La jeune femme sourit devant tant d'attentions. Sa belle mère se montrait si chaleureuse envers elle! Même si la mode était le cadet de ses soucis, elle lui en était tout de même très reconnaissante.

Il est vrai qu'Heloise craignait par dessus tout d'être accueillie par de petits sourires faux et gênés dégoulinants de pitié, par une réticence presque dédaigneuse. Pourtant, il n'en était rien. Katherine l'avait accueillis à bras ouverts, avec son incroyable sourire sans jugement aucun, et surtout, sans pitié. Et pour cela, Heloise la remerciait en silence.

- J'adore. Vraiment Kathy, merci beaucoup pour ces magnifiques pièces!

Ce compliment suffit à faire décoller sa belle mère. En un sens, Heloise comprit pourquoi son père l'aimait.

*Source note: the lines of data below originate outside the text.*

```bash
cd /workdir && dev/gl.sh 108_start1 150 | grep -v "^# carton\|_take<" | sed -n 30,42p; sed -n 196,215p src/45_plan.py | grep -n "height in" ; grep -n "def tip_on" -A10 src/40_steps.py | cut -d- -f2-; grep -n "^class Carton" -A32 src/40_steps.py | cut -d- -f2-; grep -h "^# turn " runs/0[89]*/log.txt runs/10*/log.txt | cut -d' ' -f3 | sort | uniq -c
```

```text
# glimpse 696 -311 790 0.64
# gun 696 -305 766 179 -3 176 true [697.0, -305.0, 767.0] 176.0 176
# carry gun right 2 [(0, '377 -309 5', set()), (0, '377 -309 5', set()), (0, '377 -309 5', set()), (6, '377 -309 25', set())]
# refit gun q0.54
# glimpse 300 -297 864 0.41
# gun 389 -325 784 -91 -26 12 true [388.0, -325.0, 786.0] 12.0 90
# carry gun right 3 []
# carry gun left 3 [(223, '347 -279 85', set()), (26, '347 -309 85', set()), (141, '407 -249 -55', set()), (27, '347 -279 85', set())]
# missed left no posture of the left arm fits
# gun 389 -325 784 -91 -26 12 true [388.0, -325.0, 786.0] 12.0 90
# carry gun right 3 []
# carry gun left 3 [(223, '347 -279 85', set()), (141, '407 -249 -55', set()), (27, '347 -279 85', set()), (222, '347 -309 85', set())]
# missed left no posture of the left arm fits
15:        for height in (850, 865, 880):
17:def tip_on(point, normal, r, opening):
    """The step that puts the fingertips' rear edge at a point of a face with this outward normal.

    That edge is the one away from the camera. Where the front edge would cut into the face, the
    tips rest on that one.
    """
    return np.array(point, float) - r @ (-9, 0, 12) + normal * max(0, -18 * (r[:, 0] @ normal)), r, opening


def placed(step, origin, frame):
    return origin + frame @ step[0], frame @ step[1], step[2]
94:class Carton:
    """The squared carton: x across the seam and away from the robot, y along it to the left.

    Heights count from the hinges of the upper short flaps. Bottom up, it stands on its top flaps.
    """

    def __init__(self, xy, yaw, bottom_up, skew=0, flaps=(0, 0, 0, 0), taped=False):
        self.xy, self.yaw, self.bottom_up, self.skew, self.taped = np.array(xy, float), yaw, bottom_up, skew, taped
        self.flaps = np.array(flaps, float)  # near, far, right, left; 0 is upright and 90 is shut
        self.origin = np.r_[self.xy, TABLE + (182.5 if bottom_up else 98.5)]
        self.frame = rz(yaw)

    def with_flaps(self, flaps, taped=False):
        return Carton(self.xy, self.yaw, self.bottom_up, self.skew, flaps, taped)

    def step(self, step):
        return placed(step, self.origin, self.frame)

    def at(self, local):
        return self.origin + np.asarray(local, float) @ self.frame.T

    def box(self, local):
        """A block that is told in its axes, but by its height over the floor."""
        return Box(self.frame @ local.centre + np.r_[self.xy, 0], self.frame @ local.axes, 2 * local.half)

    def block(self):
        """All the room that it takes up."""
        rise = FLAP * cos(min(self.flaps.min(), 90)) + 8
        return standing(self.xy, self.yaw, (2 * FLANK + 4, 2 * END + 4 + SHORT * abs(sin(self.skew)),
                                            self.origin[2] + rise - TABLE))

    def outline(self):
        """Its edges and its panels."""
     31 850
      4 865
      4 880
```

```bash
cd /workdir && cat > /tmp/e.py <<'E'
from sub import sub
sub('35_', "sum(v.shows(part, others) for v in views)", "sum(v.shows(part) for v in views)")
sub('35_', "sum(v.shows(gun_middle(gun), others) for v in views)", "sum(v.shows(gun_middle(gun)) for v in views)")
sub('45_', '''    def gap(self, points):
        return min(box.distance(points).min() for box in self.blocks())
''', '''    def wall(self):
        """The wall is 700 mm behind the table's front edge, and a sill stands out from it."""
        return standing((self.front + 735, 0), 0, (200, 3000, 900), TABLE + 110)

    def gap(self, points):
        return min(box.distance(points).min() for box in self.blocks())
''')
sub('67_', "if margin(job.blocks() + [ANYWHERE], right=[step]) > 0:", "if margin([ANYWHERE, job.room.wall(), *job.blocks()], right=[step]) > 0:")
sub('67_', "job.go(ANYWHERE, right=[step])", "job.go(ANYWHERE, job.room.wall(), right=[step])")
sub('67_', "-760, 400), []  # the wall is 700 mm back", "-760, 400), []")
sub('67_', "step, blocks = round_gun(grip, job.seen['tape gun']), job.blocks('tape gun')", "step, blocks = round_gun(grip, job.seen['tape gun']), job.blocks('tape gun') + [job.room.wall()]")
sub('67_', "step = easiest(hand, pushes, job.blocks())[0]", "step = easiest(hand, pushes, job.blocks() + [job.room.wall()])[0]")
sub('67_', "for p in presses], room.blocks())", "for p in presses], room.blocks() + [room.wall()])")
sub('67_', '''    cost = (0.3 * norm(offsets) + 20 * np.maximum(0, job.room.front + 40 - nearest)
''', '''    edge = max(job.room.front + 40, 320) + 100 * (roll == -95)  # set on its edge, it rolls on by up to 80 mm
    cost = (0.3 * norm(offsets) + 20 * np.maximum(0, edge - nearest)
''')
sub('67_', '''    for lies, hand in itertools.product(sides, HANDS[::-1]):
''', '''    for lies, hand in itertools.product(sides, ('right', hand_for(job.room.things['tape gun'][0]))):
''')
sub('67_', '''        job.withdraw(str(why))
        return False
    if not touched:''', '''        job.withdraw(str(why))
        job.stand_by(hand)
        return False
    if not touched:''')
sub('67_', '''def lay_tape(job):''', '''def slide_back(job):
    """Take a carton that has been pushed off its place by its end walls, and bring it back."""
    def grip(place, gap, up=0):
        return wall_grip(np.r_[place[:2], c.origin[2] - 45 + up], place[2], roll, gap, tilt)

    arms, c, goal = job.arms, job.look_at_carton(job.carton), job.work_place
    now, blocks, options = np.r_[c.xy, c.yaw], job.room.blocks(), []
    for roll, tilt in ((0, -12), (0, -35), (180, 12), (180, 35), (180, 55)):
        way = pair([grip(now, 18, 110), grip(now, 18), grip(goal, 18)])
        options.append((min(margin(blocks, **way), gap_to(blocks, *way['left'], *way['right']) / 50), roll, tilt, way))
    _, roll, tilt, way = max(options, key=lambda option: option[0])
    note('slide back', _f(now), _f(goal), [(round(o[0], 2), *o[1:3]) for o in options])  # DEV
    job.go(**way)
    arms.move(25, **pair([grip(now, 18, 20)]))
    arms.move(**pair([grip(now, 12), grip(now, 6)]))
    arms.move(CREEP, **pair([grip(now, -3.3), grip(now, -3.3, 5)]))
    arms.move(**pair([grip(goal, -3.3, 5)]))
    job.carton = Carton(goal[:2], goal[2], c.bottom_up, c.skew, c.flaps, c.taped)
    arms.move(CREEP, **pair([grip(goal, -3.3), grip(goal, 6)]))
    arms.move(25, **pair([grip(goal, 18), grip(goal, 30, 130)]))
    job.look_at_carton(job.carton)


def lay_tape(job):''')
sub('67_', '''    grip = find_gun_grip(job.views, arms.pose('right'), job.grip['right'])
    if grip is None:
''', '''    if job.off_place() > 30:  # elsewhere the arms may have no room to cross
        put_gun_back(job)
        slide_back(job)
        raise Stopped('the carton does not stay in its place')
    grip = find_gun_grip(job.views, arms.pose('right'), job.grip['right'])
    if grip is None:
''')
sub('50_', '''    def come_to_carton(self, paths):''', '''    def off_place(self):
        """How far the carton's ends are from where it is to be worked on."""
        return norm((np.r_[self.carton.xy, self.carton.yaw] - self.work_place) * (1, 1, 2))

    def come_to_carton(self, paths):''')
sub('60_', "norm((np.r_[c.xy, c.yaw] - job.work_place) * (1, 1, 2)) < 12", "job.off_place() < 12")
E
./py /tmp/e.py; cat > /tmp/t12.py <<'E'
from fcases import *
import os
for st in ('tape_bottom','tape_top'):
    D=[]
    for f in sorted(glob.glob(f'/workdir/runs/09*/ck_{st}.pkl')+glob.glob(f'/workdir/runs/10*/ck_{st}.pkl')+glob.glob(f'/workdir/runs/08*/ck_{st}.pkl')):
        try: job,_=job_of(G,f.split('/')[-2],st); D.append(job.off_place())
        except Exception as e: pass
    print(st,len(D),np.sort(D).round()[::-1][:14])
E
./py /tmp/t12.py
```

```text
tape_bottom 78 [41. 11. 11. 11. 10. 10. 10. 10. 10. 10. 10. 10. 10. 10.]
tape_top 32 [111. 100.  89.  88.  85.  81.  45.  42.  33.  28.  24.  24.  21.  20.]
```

- Malheureusement, grimaça t elle, la salle de bain n'est pas du tout finit, tu devras partager celle des garçons...

- Aucun problème! La rassura Heloise avec un sourire. Ce n'est vraiment pas grave.

Spontanément, Kathy l'enlaça.

- Je suis si contente de t'avoir avec moi ma chérie!

Elle se décolla tout aussi précipitamment de sa belle fille en lui recommandant de bien se reposer.

- Les garçons ne sont pas là... Je pense qu'ils devraient arriver ce soir. Elle eut une grimace charmante. Je leur remontrerait les bretelles pour ne pas s'être montrés le jour de ton arrivée. Elle secoua la tête et disparut dans l'encadrement de la porte.

- Allez! Je te laisse tranquille!

Tandis que ses talons claquaient sur le parquet, et lui lança un dernier:

- À tout à l'heure! Retentissant.

Heloise se dit qu'elle était tout de même bien tombée, et se jeta sur son lit, bien décider à dormir jusqu'au soir.